According to Robin Dunbar, an evolutionary psychologist at Oxford University in the United Kingdom, the type of lies that are good for business are “pro-social” lies, what most people refer to as white lies. It’s the kind we tell when we don’t want to hurt someone (“I’d love to come to your meeting but I’ll be on an important phone call”) or when we flatter them to make them feel better (“No, those pants don’t make you look fat”).
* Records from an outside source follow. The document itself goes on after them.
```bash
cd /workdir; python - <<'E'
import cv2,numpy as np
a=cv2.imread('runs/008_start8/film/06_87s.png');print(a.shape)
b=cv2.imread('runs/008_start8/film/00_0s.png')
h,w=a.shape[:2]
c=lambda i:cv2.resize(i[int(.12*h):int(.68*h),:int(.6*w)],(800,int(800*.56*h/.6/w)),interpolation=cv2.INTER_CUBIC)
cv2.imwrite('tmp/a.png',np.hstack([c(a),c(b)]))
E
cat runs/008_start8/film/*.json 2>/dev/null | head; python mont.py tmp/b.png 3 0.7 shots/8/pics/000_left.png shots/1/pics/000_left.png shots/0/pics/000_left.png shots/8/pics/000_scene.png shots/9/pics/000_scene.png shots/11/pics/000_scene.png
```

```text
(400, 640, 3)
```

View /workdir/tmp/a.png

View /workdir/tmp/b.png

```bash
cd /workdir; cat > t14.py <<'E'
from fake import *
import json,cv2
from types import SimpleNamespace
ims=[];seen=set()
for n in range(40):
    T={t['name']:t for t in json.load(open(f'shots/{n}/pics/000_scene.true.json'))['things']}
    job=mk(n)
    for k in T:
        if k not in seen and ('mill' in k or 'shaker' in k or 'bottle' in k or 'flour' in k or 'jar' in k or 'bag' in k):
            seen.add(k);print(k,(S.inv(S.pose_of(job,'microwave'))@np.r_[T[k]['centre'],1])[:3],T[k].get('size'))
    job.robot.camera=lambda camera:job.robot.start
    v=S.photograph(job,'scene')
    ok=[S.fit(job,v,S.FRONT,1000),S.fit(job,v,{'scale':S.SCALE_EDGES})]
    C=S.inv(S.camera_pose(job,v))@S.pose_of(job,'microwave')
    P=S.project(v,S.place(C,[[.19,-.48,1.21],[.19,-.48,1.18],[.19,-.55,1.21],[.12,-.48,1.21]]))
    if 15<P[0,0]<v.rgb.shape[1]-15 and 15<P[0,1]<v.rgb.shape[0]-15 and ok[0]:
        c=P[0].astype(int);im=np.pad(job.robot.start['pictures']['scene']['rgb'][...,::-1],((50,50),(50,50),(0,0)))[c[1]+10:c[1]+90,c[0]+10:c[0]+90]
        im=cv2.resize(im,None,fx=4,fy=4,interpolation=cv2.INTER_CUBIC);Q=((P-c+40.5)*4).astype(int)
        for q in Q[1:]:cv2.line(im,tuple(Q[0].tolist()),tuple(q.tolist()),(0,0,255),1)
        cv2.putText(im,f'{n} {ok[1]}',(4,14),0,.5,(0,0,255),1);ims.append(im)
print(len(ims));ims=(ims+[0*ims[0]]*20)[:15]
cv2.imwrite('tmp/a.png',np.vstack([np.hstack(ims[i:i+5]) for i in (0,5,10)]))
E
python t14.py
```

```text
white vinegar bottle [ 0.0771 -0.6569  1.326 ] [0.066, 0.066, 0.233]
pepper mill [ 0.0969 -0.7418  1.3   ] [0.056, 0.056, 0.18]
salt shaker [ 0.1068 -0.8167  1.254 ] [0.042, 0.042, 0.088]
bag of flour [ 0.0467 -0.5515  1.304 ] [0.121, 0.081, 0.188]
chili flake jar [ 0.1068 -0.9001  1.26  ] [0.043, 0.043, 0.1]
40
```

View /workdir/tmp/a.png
Dunbar and a group of researchers at the Aalto University School of Science in Finland devised a complex mathematical model that demonstrated how pro-social lies help create stronger bonds in a network.
Of course, there are destructive lies, too. Those include lies of omission by a manager who decides not to be honest about the downside of a change process, the false boasting of a team leader who takes credit for the work of others or the spreading of malicious gossip. That kind of dishonesty kills trust, collaboration, innovation and, eventually, productivity and profits, as it derails workplace relationships.
When we lie, we may also pay a personal price. Here are a few consequences to consider:
Lies are bad for your health. Psychologists at the University of Notre Dame conducted an experiment with 110 individuals, ages 18 to 71, over 10 weeks. Each week, they came to a laboratory to complete a health assessment. When researchers tallied the number of physical and mental health complaints, the study found that as people increased the number of lies they told, their health declined. Conversely, when lies went down, the subjects’ health improved.
Deceiving others increases self-deception. Researchers at Harvard Business School found that those who cheat on tests are more likely to rationalize their superior performance into a genuine sign of intelligence. This unconscious act of self-deception, while providing a short-term psychological boost, comes with a longer-term price: when asked to predict their own future performances, the cheaters presumed they would perform as well as they had previously – and of course couldn’t.
Lies can destroy your reputation. Embellishing your resume or company track record may not seem like such a big deal, until you realize how many people who rose by this method also came crashing down. In the era of personal branding, two things are most important to success: your professional network and your reputation. Nothing can weaken a network or destroy a reputation faster than being exposed as a liar.
So you work with a bunch of liars. You indulge in a bit of lying yourself. And we can’t eliminate it because lying is one of the core strategies that human beings have evolved to deal with the complexities of a largely chaotic, unpredictable and sometimes threatening life.
Luckily, most of that lying is either benign or falls under the heading of the pettiest of petty crimes.
And just because it’s hard-wired psychologically, that doesn’t mean that nothing can be done to reduce the negative impact of lies. In fact, in an emotionally nourishing environment, where we feel safe, trusted and valued, we also feel less compelled to fabricate in order to protect or defend ourselves.
When leaders of organizations, departments or teams this create this kind of work culture – when those leaders are open, candid, trusting, and caring – the most damaging workplace lies diminish with startling rapidity, leaving the kindly, well-intentioned social lies to do their good work.
Troy Media columnist Carol Kinsey Goman, PhD, is an executive coach, consultant, and international keynote speaker at corporate, government, and association events. She is also the author of The Silent Language of Leaders: How Body Language Can Help – or Hurt – How You Lead.